About this neurodevelopment research news

Author: Samuel Diamond
Source: CSHL
Contact: Samuel Diamond – CSHL
Image: The image is credited to Neuroscience News

Original Research: Closed access.
Cheese3D enables sensitive detection and analysis of whole-face movement in mice” by Kyle Daruwalla, Irene Nozal Martin, Linghua Zhang, Diana Naglič, Andrew Frankel, Catherine Rasgaitis, Rubin Zhao, Xinyan Zhang, Zainab Ahmad, Jeremy C. Borniger & Xun Helen Hou. Nature Neuroscience
DOI:10.1038/s41593-026-02262-8


Abstract

Cheese3D enables sensitive detection and analysis of whole-face movement in mice

Facial expressions and movements, from a subtle and ephemeral grimace to vigorous and rapid chewing, offer direct insights into the moment-to-moment changes of neural and physiological processes.

Mice, with discernible facial responses and evolutionarily conserved mammalian facial movement control circuits, provide an ideal model in which to unravel the link between facial movement and underlying states.

However, existing frameworks lack the spatial or temporal resolution to sensitively track all movements of the mouse face because of its small and conical form factor.

We introduce Cheese3D, a computer vision system that captures high-speed 3D motion of the entire mouse face (including ears, eyes, whisker pad and jaw, covering both sides of the face), using a calibrated six-camera array.

The interpretable framework extracts dynamics of anatomically meaningful 3D facial features in absolute world units at sub-mm precision.

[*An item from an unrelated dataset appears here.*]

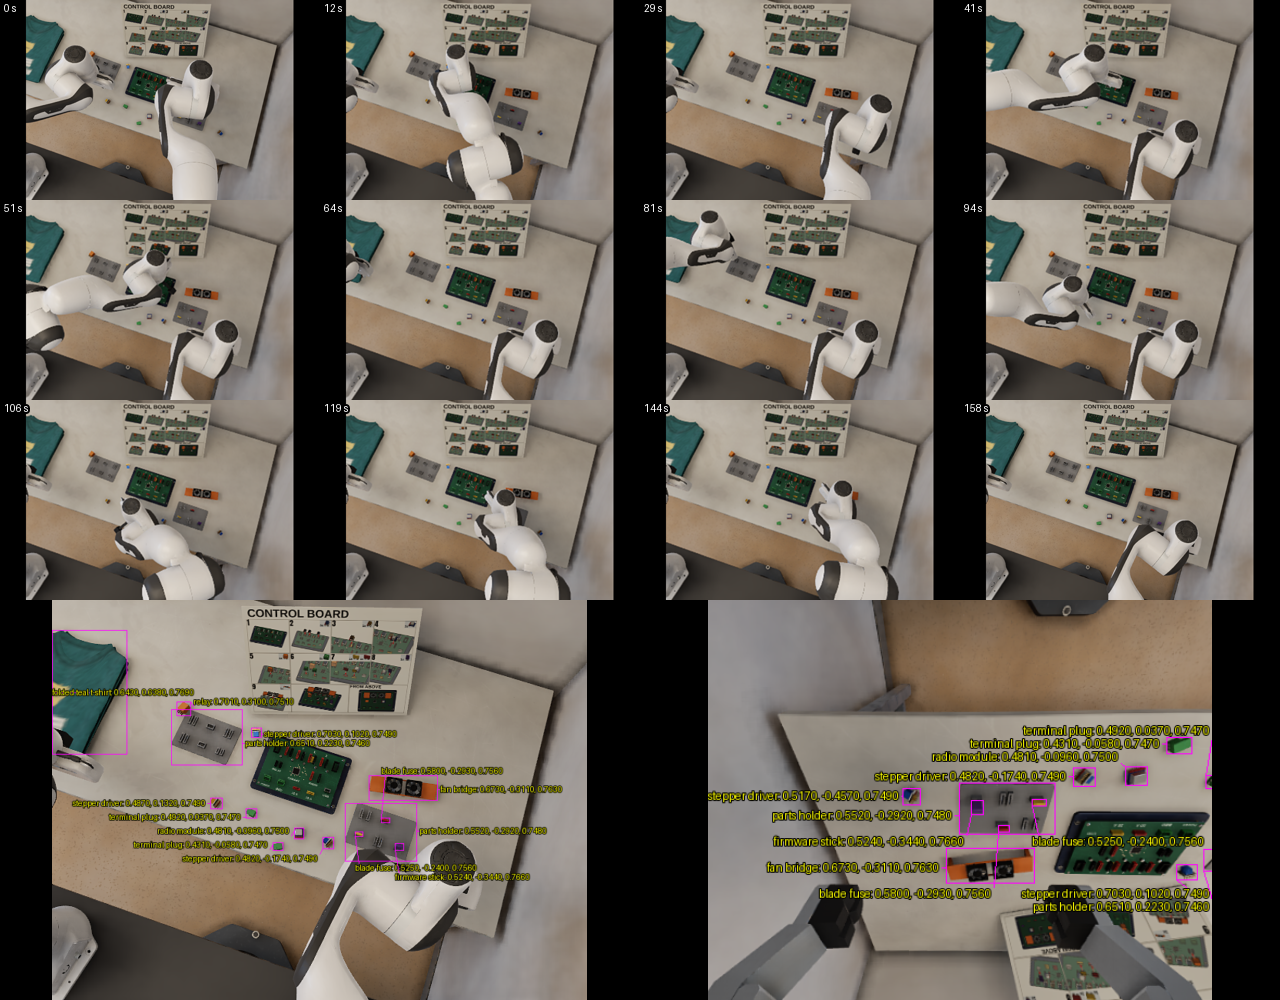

The precise face-wide motion data generated by Cheese3D provides clear insights, as shown by proof-of-principle experiments predicting anesthetic depth from changing facial patterns, inferring tooth and muscle anatomy from fast ingestion motions across the entire face, measuring minute differences in movements evoked by brainstem stimulation and relating neural activity to spontaneous facial movements, including expressive features only measurable in 3D (for example, angles of ear motion).

Cheese3D can serve as a discovery tool that renders subtle mouse facial movements as a highly interpretable readout of otherwise hidden processes.